I’m going to tell you a story now. You won’t believe me, and that’s ok. But this is a true story and one of the top experiences of the trip for me. Here goes.
Bonnie has friends who have been to Ubud, I believe a number of times, and they told her about going to visit a Hindu healer. There are healers of the spirit and healers of the body (or something similar). I didn’t understand the difference between the spirit ones and the body ones because, for instance, when someone has a cold, they go to the spirit healer to see whether he can fix whatever it is. If not, he sends them on to a doctor. I’m not sure why that’s not a “body” thing rather than a “spirit” thing.
Going to see a healer was one of the must-do things on Bonnie’s list. Bonnie being Bonnie, she said if I didn’t want to go, it was completely fine, she would go after I left. I wasn’t wild about going because, honestly, I didn’t believe in it. But, in the end, I thought why not. I’ve flown 10,000 miles from home all by my lonesome, I’ve visited my first mosque, I’m a crazy woman. I can go to a healer. I said, ok fine, let’s go see the spirit guy.
Wayan, of course, knows the best healers; the ones that aren’t about collecting tourists’ money. He took us to this house that, like all houses there, was a compound of different buildings, including a temple. The healer (whose name I don’t recall) arrived a little later, wearing old shorts and a raggedy t-shirt. He’d been out in the fields picking herbs for medicines, and was chewing on something that made his saliva blood red. It gathered at the corners of his mouth, threatening to roll down his face.
If it had been night time in Romania, I’d have been out of there.
He wrapped sarongs around us and then had us sit at the edge of the structure his shrine was in. Half the structure was completely open to the outside; the rest was enclosed. The structure had a gerbil clock on the wall. It looked something like this.
He had us sign his book, which had been signed by many, many people from all over the world. He put the book on a cart sitting under the clock. The cart had other books on it, including some that look very old and well used. Medical texts perhaps? Then he had us sit in the middle of the floor outside the doorway of the shrine.
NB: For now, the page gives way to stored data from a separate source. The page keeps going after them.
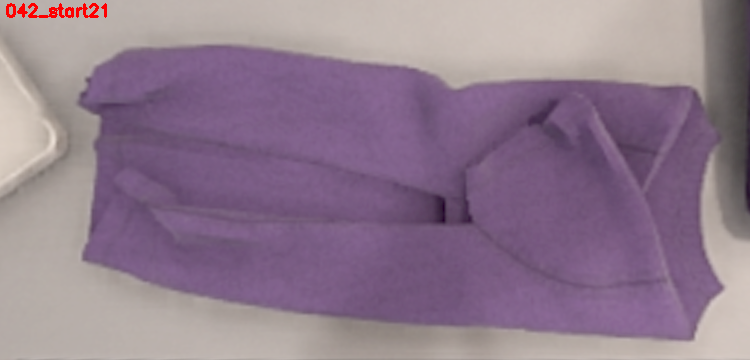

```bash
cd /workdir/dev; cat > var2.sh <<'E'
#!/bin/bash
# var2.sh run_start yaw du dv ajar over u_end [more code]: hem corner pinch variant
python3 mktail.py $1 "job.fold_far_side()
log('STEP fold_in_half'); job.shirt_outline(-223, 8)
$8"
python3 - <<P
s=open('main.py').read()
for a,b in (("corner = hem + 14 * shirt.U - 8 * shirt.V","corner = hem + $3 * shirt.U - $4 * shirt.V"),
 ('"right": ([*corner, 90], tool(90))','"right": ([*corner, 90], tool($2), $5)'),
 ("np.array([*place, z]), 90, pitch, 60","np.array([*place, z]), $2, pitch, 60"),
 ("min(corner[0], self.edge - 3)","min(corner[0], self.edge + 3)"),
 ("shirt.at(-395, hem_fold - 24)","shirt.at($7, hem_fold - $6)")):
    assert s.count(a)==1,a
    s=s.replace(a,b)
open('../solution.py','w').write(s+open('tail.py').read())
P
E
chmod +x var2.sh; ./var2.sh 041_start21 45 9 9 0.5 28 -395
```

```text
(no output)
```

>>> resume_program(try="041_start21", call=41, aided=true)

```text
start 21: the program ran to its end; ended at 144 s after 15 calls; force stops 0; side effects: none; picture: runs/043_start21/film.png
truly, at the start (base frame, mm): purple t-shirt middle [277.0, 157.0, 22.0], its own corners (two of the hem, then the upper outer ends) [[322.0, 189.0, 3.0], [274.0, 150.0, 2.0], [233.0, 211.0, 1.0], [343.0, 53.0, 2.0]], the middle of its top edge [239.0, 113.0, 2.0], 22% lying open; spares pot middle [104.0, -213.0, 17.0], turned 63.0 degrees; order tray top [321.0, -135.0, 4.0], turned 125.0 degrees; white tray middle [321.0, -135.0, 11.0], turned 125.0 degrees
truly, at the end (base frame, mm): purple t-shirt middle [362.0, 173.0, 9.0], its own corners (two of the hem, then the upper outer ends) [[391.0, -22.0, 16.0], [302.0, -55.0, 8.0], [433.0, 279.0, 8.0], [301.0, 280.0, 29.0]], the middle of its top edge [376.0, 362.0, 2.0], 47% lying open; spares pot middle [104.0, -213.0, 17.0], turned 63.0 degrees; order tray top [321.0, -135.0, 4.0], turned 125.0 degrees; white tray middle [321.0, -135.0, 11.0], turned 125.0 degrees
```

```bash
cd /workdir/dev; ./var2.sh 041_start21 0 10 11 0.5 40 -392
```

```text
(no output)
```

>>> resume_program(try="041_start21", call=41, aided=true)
We watched as he walked up to the shrine, lit incense, and murmured something unintelligible.
Coming back out, he asked who wanted to go first. I was feeling brave so I said I would. You’re proud of me, right? He had me lie down on my back on a mat and said things I couldn’t understand. He had this thing in his hand that looked like five or six little sticks glued together side by side. Each end was flat (nothing pointy). Pressing them into each of my fingers in turn, he watched me for any reaction. When he got to my middle finger I thought I was going to levitate, it hurt so much. He cackled like Rafiki in the Lion King. “You see?” he said. He pressed my other fingers, all with the same amount of pressure, and every time he came back to the middle one it would make me groan in pain.
Then, he pushed my top up and the skirt down, exposing my stomach. He put his finger into my side and, again, it was extremely painful.
He cackled again, but then he said, “I’m not making fun when I laugh. This is serious. But, I laugh because I’m right. I found something.”
He asked me if I was having any pain. I told him I’d had this persistent pain in the lower right side of my back for quite awhile, many months. (sciatica, maybe? but I didn’t say that) He had me roll onto my side and he poked me right on the spot. He turned me back flat and did some other stuff that I don’t recall. Something with my feet because I thought I was going to kick him in the head and I was NOT going to feel bad about it, all things considered.
And that was it. The pain in my back was gone. He poked my side again, and it didn’t hurt. He poked my fingers. None of them hurt. He let me poke my own finger. I tried to replicate the pain and I couldn’t do it. Then he took me out to the street, right to the entrance of his home, had me bend all the way over, and he poured water on my head.
The pain is still gone two months later. The End!